= MCD peptide =

22-amino acid residue peptide

| The amino acid sequence of MCD peptide |
| Met - Cys - Ile - Cys - Lys - Asn - Gly - Lys - Pro - Leu - Pro - Gly - Phe - Ile - Gly - Lys - Ile - Cys - Arg - Lys - Ile - Cys - Met - Met - Gln - Gln -Thr - His(NH2) |

Mast cell degranulating (MCD) peptide is a cationic 22-amino acid residue peptide, which is a component of the venom of the bumblebee (Megabombus pennsylvanicus). At low concentrations, MCD peptide can stimulate mast cell degranulation. At higher concentrations, it has anti-inflammatory properties. In addition, it is a potent blocker of voltage-sensitive potassium channels.

== Sources ==
MCD peptide is a component of bumblebee (Megabombus pennsylvanicus) venom. In addition to MCD peptide, melittin and apamin have also been identified in this venom and are also described as voltage-dependent channel blockers. MCD peptide is also present in the venom of the honey bee Apis mellifera.

== Chemistry ==
MCD peptide is a cationic 22-amino acid residue peptide with two disulfide bridges. Although the MCD peptide sequence shows similarity with apamin, they have different toxic properties. MCD peptide belongs to a large family composed of numerous derivatives detecting specific targets and displaying different toxic effects.

== Targets ==
MCD peptide has immunotoxic as well as neurotoxic properties due to different active sites of the MCD peptide. The MCD peptide has an immunotoxic effect on mast cells by releasing histamine from these cells. MCD peptide has also been described as a potent modulator of voltage-gated ionic channels. It binds to several subclasses of voltage-gated potassium channels (Kv channels), including Kv1.1, Kv1.6, and less potently to Kv1.2. Accordingly, MCD peptide can act in various regions of rat brain, including cerebellum, brainstem, hypothalamus, striatum, midbrain, cortex, and hippocampus. However, MCD peptide shows no binding activity in the peripheral neuronal system.

== Mode of action ==
For its immunotoxic properties, a low concentration of MCD peptide can cause mast cell degranulation by releasing histamine; at higher concentrations it displays anti-inflammatory activities.

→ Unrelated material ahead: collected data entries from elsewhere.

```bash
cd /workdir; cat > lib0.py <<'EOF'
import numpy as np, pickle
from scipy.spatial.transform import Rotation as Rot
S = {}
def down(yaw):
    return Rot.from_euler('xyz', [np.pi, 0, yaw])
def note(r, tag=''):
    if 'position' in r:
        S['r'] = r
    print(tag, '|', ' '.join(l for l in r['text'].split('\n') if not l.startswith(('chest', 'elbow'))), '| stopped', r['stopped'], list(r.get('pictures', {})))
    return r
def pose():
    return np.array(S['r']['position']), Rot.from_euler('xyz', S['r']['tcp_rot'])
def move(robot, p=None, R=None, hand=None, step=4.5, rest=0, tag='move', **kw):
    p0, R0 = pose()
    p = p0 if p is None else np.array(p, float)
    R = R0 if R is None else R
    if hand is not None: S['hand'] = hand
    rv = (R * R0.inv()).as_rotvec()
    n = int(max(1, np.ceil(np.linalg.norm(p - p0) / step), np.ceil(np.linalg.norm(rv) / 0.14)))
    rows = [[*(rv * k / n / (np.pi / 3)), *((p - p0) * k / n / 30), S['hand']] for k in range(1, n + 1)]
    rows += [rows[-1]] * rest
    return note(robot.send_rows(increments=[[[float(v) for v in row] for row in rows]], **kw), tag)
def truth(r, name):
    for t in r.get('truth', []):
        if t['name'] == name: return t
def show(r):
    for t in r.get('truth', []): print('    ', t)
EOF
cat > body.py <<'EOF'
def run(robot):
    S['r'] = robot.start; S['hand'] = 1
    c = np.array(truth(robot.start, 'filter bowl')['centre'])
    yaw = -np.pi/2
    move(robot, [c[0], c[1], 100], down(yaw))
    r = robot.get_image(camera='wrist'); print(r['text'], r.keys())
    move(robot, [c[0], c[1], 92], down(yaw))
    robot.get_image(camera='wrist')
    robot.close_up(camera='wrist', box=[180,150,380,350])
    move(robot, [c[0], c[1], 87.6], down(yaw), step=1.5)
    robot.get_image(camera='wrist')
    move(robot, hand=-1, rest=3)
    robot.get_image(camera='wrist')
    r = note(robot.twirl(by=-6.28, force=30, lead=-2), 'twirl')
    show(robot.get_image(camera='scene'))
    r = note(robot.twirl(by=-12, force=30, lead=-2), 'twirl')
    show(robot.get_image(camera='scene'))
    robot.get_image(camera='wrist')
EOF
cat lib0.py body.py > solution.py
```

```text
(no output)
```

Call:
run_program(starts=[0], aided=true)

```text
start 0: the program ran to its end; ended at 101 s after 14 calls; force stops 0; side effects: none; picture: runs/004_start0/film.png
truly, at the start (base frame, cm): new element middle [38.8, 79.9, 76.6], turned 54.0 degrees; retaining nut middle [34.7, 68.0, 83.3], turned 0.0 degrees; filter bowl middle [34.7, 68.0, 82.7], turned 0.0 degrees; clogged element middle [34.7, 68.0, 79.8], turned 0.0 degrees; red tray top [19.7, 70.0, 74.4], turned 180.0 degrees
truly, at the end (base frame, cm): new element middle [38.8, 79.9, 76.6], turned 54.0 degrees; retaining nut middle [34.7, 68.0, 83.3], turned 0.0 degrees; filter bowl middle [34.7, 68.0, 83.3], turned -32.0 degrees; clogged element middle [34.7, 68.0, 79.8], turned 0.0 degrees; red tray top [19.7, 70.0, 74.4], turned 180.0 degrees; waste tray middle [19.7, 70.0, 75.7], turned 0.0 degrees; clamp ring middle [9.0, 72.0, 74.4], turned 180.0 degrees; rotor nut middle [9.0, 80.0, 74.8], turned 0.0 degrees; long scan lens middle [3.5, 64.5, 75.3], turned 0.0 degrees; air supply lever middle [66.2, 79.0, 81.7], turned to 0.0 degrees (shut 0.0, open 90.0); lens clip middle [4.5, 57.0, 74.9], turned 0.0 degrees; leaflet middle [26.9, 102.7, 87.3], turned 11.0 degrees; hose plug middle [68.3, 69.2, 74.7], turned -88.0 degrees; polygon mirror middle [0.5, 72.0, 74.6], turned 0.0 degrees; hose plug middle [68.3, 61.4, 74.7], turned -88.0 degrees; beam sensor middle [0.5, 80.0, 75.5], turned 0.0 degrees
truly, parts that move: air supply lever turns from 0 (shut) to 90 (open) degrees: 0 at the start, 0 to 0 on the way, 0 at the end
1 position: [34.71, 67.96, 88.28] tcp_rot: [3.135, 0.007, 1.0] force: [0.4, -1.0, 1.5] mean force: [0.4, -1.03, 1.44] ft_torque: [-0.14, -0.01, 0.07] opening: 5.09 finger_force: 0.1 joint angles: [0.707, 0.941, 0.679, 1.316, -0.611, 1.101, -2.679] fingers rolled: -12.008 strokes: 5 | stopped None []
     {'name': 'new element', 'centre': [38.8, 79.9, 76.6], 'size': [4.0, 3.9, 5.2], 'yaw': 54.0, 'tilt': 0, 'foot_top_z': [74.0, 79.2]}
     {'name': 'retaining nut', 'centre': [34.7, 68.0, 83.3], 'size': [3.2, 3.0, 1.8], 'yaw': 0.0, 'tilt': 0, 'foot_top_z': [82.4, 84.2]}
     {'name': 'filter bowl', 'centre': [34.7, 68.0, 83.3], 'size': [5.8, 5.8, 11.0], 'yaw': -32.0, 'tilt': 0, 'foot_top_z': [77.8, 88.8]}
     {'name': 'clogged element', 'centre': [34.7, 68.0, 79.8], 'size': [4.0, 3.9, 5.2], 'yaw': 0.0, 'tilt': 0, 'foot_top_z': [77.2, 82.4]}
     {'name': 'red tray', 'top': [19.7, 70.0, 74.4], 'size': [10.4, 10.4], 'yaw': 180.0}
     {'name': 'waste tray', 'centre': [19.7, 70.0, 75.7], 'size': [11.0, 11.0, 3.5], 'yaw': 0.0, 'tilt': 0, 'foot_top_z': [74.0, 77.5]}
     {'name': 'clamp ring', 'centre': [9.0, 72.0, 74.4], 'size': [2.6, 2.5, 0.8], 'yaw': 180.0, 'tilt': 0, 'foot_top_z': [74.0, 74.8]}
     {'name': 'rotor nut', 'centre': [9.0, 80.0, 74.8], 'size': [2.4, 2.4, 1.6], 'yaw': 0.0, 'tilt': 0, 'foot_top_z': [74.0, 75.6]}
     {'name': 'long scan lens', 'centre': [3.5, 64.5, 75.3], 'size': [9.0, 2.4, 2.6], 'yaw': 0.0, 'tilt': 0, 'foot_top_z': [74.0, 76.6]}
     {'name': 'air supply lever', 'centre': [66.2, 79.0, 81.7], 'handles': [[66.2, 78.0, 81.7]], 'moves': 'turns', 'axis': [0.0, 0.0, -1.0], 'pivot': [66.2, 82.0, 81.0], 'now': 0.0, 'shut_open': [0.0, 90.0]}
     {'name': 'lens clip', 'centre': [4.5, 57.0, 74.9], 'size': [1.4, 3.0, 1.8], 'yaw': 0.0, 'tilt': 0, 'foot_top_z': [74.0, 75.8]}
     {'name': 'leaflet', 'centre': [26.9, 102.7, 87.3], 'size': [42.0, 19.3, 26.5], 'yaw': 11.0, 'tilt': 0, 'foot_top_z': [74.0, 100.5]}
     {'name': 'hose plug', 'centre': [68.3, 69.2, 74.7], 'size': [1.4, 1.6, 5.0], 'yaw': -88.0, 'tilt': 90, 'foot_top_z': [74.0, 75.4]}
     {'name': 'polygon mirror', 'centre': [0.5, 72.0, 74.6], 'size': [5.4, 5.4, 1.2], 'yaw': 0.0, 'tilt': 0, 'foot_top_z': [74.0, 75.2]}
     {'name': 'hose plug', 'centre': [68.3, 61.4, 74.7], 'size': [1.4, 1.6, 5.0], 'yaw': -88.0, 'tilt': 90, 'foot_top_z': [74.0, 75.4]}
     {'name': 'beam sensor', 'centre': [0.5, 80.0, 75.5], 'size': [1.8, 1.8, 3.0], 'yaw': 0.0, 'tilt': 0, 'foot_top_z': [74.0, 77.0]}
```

Through its effect on ionic channels, MCD peptide can induce long term potentiation (LTP) in CA1 region of hippocampus. It binds and inactivates voltage-dependent K+ channels, including fast-inactivating (A-type) and slow-inactivating (delayed rectifier) K+ channels. The binding site of the MCD peptide on the K+ ion channel protein complex is a multimeric protein, consisting of polypeptide chains of molecular weight between 76,000 and 80,000 and 38,000 daltons. By blocking potassium channels, the MCD peptide can increase the duration of action potentials and increase neuronal excitability.

== Toxicity ==
The neurotoxicity of MCD peptide is distincted from its histamine releasing function. The histamine releasing function of MCD peptide, at low concentrations, causes the degranulation of mast cell
, and shows anti-inflammatory activity at higher concentrations. These actions of MCD peptide on mast cells is thought to be involved in allergic and inflammatory processes related to type I hypersensitivity reaction.

MCD peptide shows neurotoxicity by inducing epileptiform seizures in rat, when intraventricularly injected. This toxicity is caused by the blockage of voltage-gated potassium channels by the MCD peptide. However, there is no toxicity of MCD administered peripherally, even at high doses.

== Therapeutic use ==
As a mast cell activator, the MCD peptide evokes large increases in antigen-specific serum immunoglobulin G (IgG) responses. Therefore, it is used as a vaccine adjuvant. MCD peptide analogs, such as [Ala12] MCD, provide a base for designing agents that can prevent IgE/Fc-RIa interactions and reduce allergic conditions.